May 13, 2019, on BleacherReport.com
https://bleacherreport.com/articles/2835899-brian-bowen-left-in-the-wake-of-the-ncaa-bribery-scandal-nightmare
When the FBI released the findings of its NCAA college basketball fraud and corruption investigations on Sept. 26, 2017, the stated goal was to expose the “dark underbelly of college basketball,” as Joon H. Kim, the acting U.S. Attorney for the Southern District of New York, said that day. The dark underbelly implicated dozens of individuals: associate head coaches, players, assistant coaches, sneaker executives and parents. Louisville’s Rick Pitino and Arizona’s Sean Miller swallowed up the headlines. Pitino was fired. Miller kept his job. But the main objects of the FBI’s attention were non-household names.

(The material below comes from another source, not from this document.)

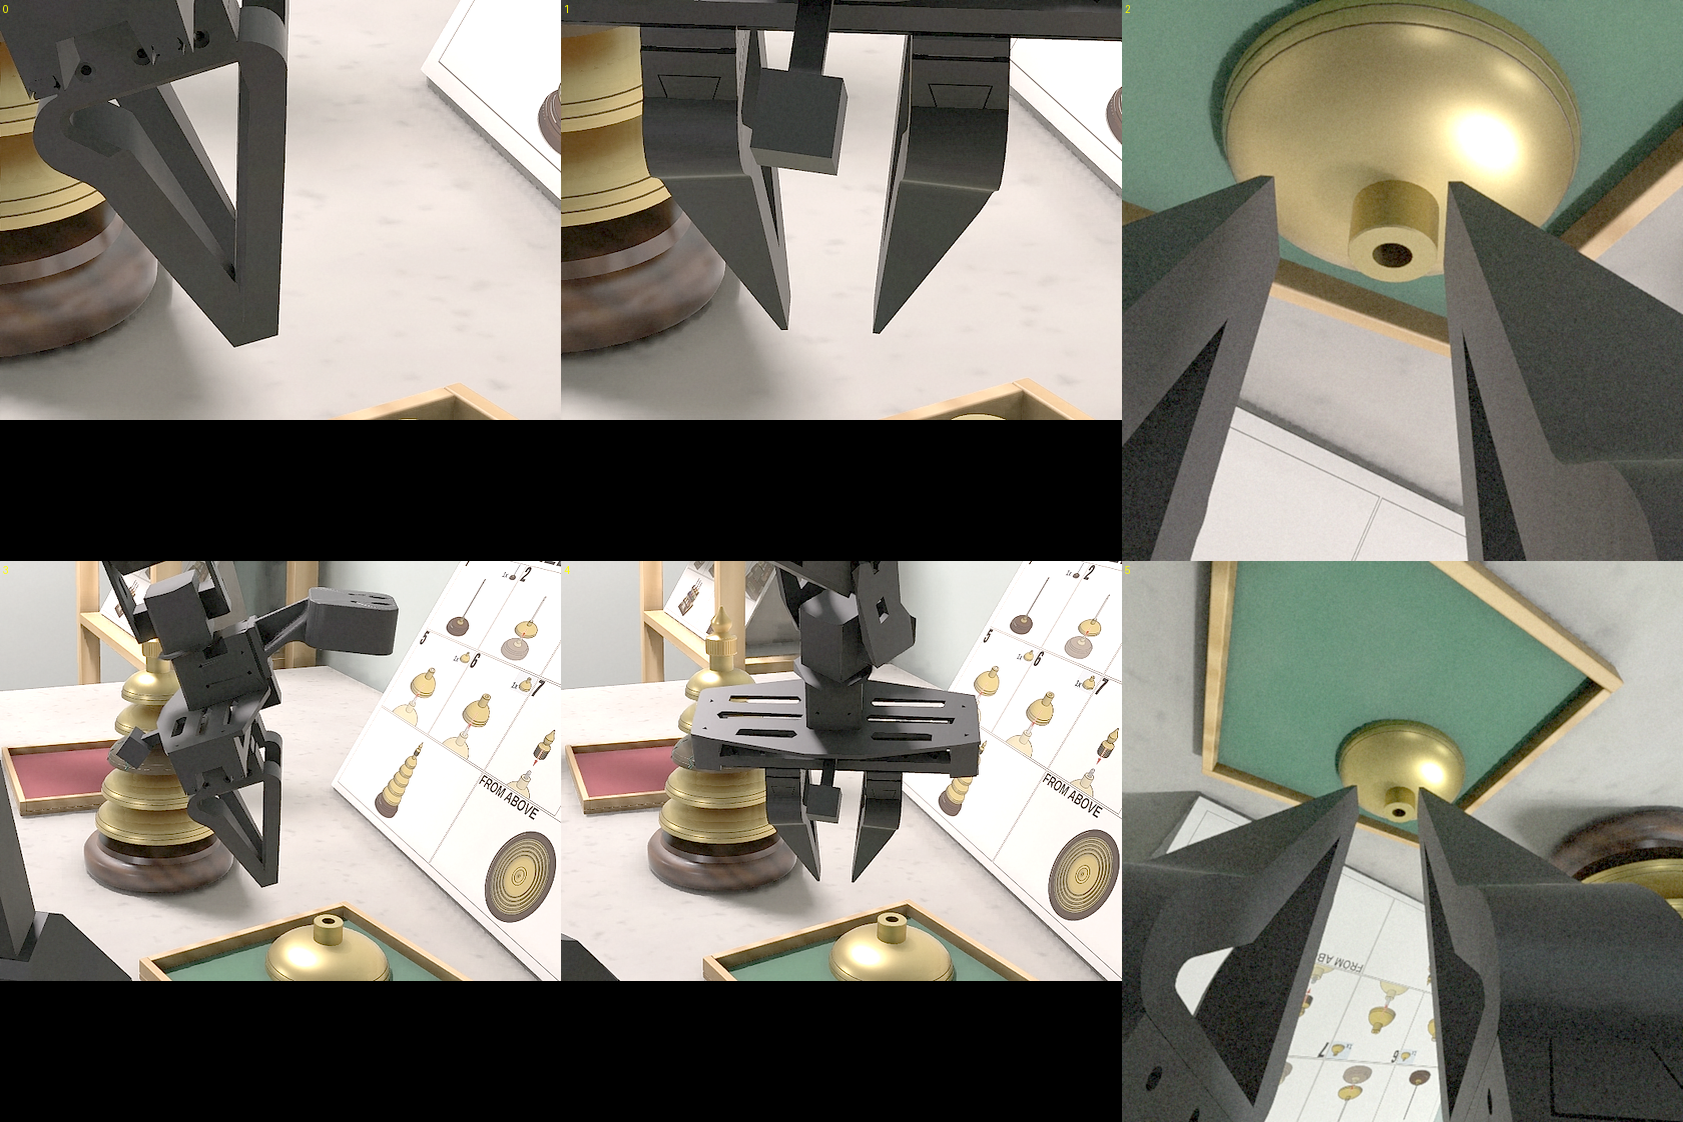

Mostly low-level sneaker employees and advisers.
Mostly men of color.
People like USC associate head coach Tony Bland. He was charged with a felony count of conspiracy to commit bribery. He accepted a $4,100 bribe in exchange for advising USC players to use a sports management agency led by Munish Sood and Christian Dawkins.
Tony was known as the West Coast’s premier recruiter, close to leapfrogging to the next major head coaching job. But when he was arrested, Tony’s life was derailed. He lost his childhood dream. Lost the daily pride of working just a few miles away from the rough South Los Angeles neighborhood that raised him.